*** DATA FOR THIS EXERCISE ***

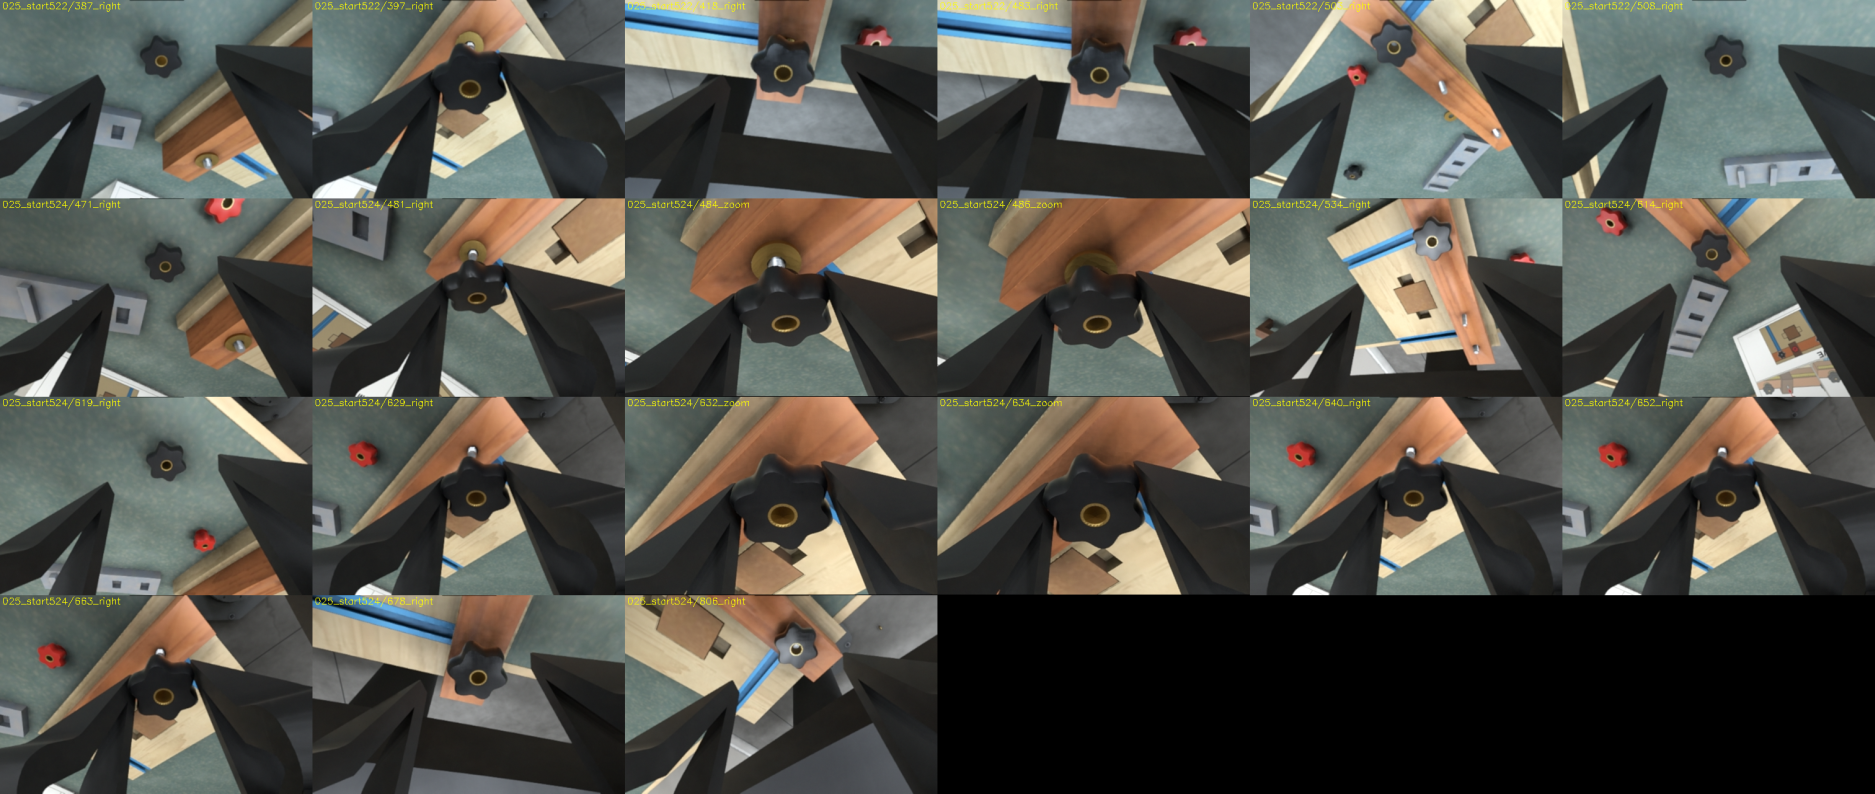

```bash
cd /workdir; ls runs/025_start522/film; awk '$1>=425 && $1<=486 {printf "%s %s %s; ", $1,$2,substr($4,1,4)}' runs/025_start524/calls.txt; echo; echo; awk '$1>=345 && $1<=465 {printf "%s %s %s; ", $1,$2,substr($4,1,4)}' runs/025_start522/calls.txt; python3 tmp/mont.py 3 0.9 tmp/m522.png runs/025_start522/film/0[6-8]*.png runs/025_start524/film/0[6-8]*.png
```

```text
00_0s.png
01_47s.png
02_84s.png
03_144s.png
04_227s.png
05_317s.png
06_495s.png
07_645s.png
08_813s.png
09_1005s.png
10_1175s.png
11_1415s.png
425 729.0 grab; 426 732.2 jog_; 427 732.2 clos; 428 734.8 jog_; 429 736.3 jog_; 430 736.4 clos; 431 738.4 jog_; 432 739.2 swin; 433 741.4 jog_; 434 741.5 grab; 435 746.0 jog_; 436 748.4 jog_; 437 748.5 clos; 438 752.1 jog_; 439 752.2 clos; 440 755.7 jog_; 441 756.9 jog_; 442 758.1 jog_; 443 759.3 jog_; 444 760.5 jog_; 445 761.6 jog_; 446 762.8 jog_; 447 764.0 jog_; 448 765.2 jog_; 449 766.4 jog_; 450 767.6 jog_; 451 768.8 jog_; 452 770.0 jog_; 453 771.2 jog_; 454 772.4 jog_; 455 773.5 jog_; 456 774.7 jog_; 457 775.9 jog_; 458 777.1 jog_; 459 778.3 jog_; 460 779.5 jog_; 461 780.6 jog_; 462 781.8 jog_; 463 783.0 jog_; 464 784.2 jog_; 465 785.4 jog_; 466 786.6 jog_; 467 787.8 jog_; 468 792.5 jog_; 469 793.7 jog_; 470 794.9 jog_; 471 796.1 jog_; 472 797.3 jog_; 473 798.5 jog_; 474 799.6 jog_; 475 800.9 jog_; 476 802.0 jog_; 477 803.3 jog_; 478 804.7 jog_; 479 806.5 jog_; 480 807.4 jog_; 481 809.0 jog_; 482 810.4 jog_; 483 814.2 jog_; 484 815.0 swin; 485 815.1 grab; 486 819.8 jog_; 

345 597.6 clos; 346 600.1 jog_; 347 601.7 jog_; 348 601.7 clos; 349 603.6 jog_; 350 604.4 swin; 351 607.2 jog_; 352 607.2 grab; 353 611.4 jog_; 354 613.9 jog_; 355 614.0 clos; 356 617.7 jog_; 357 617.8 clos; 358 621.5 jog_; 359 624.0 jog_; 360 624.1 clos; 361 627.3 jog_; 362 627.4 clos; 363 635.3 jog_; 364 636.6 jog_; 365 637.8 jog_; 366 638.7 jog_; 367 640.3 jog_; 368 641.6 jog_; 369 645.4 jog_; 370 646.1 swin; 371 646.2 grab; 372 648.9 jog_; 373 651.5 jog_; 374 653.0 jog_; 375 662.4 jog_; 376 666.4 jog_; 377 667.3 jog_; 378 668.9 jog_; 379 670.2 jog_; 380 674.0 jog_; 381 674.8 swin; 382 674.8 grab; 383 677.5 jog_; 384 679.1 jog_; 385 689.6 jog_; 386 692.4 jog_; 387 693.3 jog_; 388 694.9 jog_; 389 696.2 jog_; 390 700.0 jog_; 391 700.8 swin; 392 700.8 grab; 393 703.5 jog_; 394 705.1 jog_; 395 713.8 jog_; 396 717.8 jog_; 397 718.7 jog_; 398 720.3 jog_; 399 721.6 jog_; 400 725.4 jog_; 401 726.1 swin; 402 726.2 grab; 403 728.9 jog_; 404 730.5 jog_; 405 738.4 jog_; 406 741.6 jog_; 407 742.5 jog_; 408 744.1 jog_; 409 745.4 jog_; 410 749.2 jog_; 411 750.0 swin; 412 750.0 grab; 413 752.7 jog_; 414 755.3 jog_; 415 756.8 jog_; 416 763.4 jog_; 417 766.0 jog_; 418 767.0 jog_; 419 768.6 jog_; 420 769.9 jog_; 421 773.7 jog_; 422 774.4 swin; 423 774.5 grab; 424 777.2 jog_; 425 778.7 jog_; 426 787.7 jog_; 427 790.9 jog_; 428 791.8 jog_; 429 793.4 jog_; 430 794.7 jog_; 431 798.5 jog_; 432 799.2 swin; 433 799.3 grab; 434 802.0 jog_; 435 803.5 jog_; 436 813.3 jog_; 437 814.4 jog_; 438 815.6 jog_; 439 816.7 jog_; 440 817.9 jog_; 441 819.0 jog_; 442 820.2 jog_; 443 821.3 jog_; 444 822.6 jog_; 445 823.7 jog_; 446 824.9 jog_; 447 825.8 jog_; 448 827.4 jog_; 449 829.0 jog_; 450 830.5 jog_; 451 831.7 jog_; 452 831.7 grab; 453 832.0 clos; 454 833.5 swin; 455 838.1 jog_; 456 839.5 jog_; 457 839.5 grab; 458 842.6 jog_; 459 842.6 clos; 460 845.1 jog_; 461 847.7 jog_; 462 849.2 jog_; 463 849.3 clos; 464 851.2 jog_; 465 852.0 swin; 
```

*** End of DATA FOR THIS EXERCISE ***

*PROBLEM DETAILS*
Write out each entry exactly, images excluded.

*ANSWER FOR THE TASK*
```bash
cd /workdir; ls runs/025_start522/film; awk '$1>=425 && $1<=486 {printf "%s %s %s; ", $1,$2,substr($4,1,4)}' runs/025_start524/calls.txt; echo; echo; awk '$1>=345 && $1<=465 {printf "%s %s %s; ", $1,$2,substr($4,1,4)}' runs/025_start522/calls.txt; python3 tmp/mont.py 3 0.9 tmp/m522.png runs/025_start522/film/0[6-8]*.png runs/025_start524/film/0[6-8]*.png
```

```text
00_0s.png
01_47s.png
02_84s.png
03_144s.png
04_227s.png
05_317s.png
06_495s.png
07_645s.png
08_813s.png
09_1005s.png
10_1175s.png
11_1415s.png
425 729.0 grab; 426 732.2 jog_; 427 732.2 clos; 428 734.8 jog_; 429 736.3 jog_; 430 736.4 clos; 431 738.4 jog_; 432 739.2 swin; 433 741.4 jog_; 434 741.5 grab; 435 746.0 jog_; 436 748.4 jog_; 437 748.5 clos; 438 752.1 jog_; 439 752.2 clos; 440 755.7 jog_; 441 756.9 jog_; 442 758.1 jog_; 443 759.3 jog_; 444 760.5 jog_; 445 761.6 jog_; 446 762.8 jog_; 447 764.0 jog_; 448 765.2 jog_; 449 766.4 jog_; 450 767.6 jog_; 451 768.8 jog_; 452 770.0 jog_; 453 771.2 jog_; 454 772.4 jog_; 455 773.5 jog_; 456 774.7 jog_; 457 775.9 jog_; 458 777.1 jog_; 459 778.3 jog_; 460 779.5 jog_; 461 780.6 jog_; 462 781.8 jog_; 463 783.0 jog_; 464 784.2 jog_; 465 785.4 jog_; 466 786.6 jog_; 467 787.8 jog_; 468 792.5 jog_; 469 793.7 jog_; 470 794.9 jog_; 471 796.1 jog_; 472 797.3 jog_; 473 798.5 jog_; 474 799.6 jog_; 475 800.9 jog_; 476 802.0 jog_; 477 803.3 jog_; 478 804.7 jog_; 479 806.5 jog_; 480 807.4 jog_; 481 809.0 jog_; 482 810.4 jog_; 483 814.2 jog_; 484 815.0 swin; 485 815.1 grab; 486 819.8 jog_; 

345 597.6 clos; 346 600.1 jog_; 347 601.7 jog_; 348 601.7 clos; 349 603.6 jog_; 350 604.4 swin; 351 607.2 jog_; 352 607.2 grab; 353 611.4 jog_; 354 613.9 jog_; 355 614.0 clos; 356 617.7 jog_; 357 617.8 clos; 358 621.5 jog_; 359 624.0 jog_; 360 624.1 clos; 361 627.3 jog_; 362 627.4 clos; 363 635.3 jog_; 364 636.6 jog_; 365 637.8 jog_; 366 638.7 jog_; 367 640.3 jog_; 368 641.6 jog_; 369 645.4 jog_; 370 646.1 swin; 371 646.2 grab; 372 648.9 jog_; 373 651.5 jog_; 374 653.0 jog_; 375 662.4 jog_; 376 666.4 jog_; 377 667.3 jog_; 378 668.9 jog_; 379 670.2 jog_; 380 674.0 jog_; 381 674.8 swin; 382 674.8 grab; 383 677.5 jog_; 384 679.1 jog_; 385 689.6 jog_; 386 692.4 jog_; 387 693.3 jog_; 388 694.9 jog_; 389 696.2 jog_; 390 700.0 jog_; 391 700.8 swin; 392 700.8 grab; 393 703.5 jog_; 394 705.1 jog_; 395 713.8 jog_; 396 717.8 jog_; 397 718.7 jog_; 398 720.3 jog_; 399 721.6 jog_; 400 725.4 jog_; 401 726.1 swin; 402 726.2 grab; 403 728.9 jog_; 404 730.5 jog_; 405 738.4 jog_; 406 741.6 jog_; 407 742.5 jog_; 408 744.1 jog_; 409 745.4 jog_; 410 749.2 jog_; 411 750.0 swin; 412 750.0 grab; 413 752.7 jog_; 414 755.3 jog_; 415 756.8 jog_; 416 763.4 jog_; 417 766.0 jog_; 418 767.0 jog_; 419 768.6 jog_; 420 769.9 jog_; 421 773.7 jog_; 422 774.4 swin; 423 774.5 grab; 424 777.2 jog_; 425 778.7 jog_; 426 787.7 jog_; 427 790.9 jog_; 428 791.8 jog_; 429 793.4 jog_; 430 794.7 jog_; 431 798.5 jog_; 432 799.2 swin; 433 799.3 grab; 434 802.0 jog_; 435 803.5 jog_; 436 813.3 jog_; 437 814.4 jog_; 438 815.6 jog_; 439 816.7 jog_; 440 817.9 jog_; 441 819.0 jog_; 442 820.2 jog_; 443 821.3 jog_; 444 822.6 jog_; 445 823.7 jog_; 446 824.9 jog_; 447 825.8 jog_; 448 827.4 jog_; 449 829.0 jog_; 450 830.5 jog_; 451 831.7 jog_; 452 831.7 grab; 453 832.0 clos; 454 833.5 swin; 455 838.1 jog_; 456 839.5 jog_; 457 839.5 grab; 458 842.6 jog_; 459 842.6 clos; 460 845.1 jog_; 461 847.7 jog_; 462 849.2 jog_; 463 849.3 clos; 464 851.2 jog_; 465 852.0 swin; 
```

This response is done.